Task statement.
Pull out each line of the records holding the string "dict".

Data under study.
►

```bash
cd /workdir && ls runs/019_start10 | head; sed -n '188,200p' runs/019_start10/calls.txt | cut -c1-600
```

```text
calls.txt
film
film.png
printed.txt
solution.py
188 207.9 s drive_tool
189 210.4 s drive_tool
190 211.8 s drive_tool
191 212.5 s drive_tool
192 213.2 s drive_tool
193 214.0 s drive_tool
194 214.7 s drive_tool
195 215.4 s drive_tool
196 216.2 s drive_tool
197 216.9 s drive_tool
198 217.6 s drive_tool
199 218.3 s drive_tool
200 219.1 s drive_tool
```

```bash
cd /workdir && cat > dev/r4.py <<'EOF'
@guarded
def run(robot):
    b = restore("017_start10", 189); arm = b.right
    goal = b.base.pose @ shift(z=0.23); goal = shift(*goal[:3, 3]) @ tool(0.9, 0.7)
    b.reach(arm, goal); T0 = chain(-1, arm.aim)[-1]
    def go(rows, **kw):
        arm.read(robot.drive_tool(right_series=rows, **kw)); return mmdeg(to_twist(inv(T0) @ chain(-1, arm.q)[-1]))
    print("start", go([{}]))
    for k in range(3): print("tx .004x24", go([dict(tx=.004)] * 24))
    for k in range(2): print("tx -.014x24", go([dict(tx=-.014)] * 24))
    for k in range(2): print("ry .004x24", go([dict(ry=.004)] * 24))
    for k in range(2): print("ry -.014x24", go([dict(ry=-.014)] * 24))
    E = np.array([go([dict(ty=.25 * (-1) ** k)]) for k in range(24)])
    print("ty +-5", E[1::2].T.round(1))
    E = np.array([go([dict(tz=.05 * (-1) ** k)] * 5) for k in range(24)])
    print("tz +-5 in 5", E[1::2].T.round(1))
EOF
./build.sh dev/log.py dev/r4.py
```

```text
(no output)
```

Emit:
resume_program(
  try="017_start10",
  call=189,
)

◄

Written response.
    for k in range(3): print("tx .004x24", go([dict(tx=.004)] * 24))
    for k in range(2): print("tx -.014x24", go([dict(tx=-.014)] * 24))
    for k in range(2): print("ry .004x24", go([dict(ry=.004)] * 24))
    for k in range(2): print("ry -.014x24", go([dict(ry=-.014)] * 24))
    E = np.array([go([dict(ty=.25 * (-1) ** k)]) for k in range(24)])
    E = np.array([go([dict(tz=.05 * (-1) ** k)] * 5) for k in range(24)])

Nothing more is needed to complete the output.